The concentrations used of ACh were high, because ACh is rapidly degraded by the cholinesterases acetylcholinesterase (AChE) and BChE, of which especially BChE is abundant in FCS (33). Therefore, to evaluate ACh at lower concentrations new astrocytes from adult DA rats (10 wk of age) were extracted as above and the experiments were repeated using the same medium and concentration of TNF-α (20ng/ml), in combination with 10 mM/10 μM or 1 μM ACh and 0.6 mM of the cholinesterase inhibitor eserine hemisulfate (E8625, Sigma-Aldrich; dose adopted from Ref. 34 and from personal experience [T.D.-S.]), to completely quench the activities of BChE and AChE. This increases stability of ACh, thereby allowing the usage of lower ACh concentrations. We also attempted to grow the cells without FCS, but with markedly reduced viability. Therefore, cells were initially grown with FCS, but with the stimulation steps performed without FCS. However, also here cell viability was too low to allow for reliable results.

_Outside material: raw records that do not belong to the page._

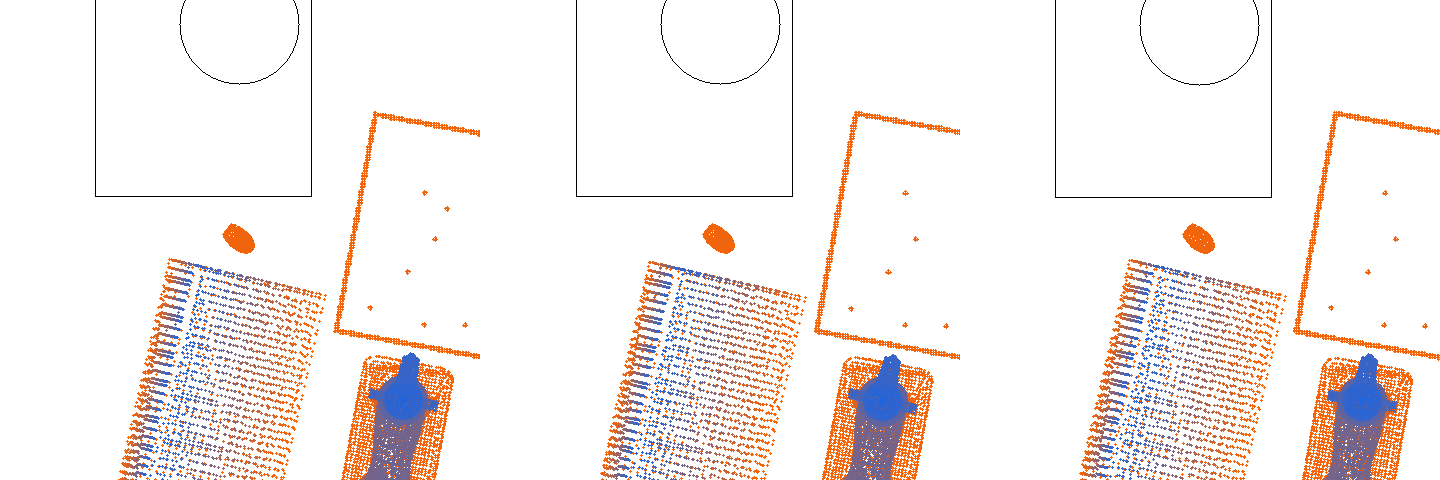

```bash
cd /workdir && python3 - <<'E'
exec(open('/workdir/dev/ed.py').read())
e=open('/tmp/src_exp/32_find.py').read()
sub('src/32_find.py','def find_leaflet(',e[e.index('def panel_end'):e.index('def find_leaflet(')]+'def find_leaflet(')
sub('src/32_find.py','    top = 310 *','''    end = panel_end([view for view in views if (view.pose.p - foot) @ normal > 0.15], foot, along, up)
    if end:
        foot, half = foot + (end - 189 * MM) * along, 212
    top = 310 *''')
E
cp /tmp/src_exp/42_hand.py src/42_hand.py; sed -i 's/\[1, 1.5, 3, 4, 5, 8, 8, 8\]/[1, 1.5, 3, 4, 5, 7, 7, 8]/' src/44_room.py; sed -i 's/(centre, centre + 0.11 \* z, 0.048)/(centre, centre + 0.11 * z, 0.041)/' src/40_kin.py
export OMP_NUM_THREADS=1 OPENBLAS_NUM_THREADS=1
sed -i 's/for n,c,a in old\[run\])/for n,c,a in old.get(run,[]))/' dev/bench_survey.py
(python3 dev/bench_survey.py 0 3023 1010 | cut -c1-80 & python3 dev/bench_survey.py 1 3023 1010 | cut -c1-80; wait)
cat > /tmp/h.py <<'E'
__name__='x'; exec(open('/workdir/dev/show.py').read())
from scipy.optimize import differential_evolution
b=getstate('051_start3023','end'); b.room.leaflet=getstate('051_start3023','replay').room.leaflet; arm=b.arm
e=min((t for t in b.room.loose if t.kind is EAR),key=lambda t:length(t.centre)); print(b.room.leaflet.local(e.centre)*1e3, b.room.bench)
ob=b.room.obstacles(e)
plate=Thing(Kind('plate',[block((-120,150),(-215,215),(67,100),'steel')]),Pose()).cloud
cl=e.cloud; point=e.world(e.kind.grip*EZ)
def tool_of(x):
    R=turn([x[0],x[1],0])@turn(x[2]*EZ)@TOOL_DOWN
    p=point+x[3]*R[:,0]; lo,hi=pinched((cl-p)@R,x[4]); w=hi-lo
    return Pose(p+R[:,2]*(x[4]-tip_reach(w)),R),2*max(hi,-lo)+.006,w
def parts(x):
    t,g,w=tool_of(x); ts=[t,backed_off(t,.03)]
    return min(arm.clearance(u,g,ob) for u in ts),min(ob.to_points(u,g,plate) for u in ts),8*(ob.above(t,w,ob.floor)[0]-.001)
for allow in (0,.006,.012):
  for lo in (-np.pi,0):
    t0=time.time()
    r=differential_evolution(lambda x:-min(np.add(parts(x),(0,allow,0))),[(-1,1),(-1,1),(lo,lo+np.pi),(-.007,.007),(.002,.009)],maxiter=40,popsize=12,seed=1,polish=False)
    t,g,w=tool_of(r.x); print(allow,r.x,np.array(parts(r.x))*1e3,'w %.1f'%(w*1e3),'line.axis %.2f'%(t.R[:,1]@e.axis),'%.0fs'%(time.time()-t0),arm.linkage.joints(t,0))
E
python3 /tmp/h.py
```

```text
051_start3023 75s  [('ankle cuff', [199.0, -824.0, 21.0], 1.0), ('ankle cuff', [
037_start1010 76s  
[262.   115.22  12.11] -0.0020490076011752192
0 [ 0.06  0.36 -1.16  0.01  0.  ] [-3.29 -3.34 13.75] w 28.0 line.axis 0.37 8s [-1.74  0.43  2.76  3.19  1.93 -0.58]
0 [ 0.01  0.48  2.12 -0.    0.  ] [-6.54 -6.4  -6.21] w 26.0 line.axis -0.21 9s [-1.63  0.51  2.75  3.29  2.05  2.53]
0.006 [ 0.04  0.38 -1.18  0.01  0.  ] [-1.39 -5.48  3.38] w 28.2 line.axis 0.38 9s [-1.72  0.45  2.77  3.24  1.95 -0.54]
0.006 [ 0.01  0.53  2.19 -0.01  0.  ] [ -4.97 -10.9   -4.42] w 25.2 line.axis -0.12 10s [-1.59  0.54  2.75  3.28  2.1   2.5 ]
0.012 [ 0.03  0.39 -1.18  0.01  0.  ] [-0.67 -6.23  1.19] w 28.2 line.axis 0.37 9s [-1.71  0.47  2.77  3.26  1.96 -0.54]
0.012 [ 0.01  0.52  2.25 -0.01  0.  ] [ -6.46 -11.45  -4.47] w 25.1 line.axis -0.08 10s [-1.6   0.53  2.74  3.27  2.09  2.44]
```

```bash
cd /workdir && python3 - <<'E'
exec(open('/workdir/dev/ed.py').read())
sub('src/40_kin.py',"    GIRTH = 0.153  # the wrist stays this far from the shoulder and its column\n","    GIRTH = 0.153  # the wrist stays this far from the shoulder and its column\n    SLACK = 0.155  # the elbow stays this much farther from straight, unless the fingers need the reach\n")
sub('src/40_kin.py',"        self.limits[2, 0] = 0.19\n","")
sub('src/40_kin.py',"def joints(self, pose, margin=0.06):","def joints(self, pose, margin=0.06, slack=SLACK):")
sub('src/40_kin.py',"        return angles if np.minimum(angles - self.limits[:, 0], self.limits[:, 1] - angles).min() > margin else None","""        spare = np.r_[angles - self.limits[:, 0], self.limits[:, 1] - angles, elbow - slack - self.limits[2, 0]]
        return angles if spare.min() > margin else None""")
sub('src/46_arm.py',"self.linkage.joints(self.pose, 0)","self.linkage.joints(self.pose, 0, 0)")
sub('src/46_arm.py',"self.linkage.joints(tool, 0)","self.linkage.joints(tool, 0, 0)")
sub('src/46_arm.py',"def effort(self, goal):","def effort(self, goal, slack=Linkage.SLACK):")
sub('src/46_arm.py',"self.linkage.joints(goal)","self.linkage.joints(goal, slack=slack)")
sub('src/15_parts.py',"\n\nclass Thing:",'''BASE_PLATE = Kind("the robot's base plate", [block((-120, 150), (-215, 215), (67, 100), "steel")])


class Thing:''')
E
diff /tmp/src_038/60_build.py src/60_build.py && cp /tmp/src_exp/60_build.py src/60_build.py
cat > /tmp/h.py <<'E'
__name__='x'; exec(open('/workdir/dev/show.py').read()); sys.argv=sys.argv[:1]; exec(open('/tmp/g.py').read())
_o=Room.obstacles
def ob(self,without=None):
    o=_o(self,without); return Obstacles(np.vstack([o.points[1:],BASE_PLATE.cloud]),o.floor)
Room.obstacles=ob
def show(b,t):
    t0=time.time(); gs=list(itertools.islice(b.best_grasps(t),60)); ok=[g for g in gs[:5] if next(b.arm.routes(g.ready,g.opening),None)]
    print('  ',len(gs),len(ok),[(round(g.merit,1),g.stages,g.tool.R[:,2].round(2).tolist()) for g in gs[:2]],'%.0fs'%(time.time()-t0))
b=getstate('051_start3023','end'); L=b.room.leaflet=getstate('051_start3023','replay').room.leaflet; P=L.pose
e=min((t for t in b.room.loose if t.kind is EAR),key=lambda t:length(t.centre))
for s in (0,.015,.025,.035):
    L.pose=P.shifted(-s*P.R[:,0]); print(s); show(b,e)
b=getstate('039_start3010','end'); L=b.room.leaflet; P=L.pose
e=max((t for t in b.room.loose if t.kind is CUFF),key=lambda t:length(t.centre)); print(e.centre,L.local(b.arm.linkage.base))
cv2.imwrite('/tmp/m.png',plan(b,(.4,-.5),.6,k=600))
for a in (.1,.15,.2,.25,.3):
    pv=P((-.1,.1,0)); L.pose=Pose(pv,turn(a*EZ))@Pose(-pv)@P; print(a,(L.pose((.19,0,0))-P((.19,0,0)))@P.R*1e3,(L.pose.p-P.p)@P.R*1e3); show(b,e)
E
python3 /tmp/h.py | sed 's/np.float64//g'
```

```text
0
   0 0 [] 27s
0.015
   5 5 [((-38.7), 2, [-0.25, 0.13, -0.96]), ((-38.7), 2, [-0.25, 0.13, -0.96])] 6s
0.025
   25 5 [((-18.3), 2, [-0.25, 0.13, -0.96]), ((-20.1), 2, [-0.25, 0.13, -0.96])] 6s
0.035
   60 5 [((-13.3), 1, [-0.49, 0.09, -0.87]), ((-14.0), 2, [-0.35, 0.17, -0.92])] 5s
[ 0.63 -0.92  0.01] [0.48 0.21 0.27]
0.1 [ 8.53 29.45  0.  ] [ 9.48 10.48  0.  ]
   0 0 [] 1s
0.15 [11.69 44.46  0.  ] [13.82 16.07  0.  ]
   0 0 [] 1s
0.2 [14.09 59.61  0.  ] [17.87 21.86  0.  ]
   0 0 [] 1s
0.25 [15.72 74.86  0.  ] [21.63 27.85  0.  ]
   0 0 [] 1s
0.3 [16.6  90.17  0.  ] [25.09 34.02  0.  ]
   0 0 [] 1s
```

Analysis of C3 protein levels

Primary astrocyte and microglia cultures were established from three DA rats as described above. A pilot experiment indicated that C3 levels would be low, and therefore a 48-h stimulation protocol was used. After plating, the cells were left unstimulated (medium only) or they were stimulated with 20 ng/ml TNF-α or TNF-α together with 1 M/0.1 M/0.01 M or 0.001M ACh chloride in medium using 500 μl/well instead of 1 ml. After 24 h an additional 500 μl of the same type of medium was added to the respective well, and after another 24 h the cells were processed for RT-PCR and the supernatants collected for protein quantification. Quantification of C3 protein levels in the undiluted cell supernatants was performed using a rat C3 ELISA kit (GenWay Biotech, San Diego, CA) according to the manufacturer’s instructions. The lowest concentration of the standard was 12.5 ng/ml and was in the linear range of detection. All samples were analyzed in duplicate, with a maximum variability between duplicates of <10% even at the lowest concentrations. Additionally, the experiment was repeated to confirm the reliability of the results, with a similar outcome.

Statistical analysis

The software program R 2.6.0 was used for statistical analyses and graphs depicting eQTL localization using the package qtl1.14-2. For all other analyses significance levels were calculated using an unpaired t test, except for the in vitro data, where one-way ANOVA was used, with Bonferroni post hoc comparisons, all performed using the GraphPad Prism 5.0 (GraphPad Software, San Diego, CA). In general, p < 0.05 was considered statistically significant, except for in the microarray analysis, where p < 0.01 was used with permutation analyses (described above).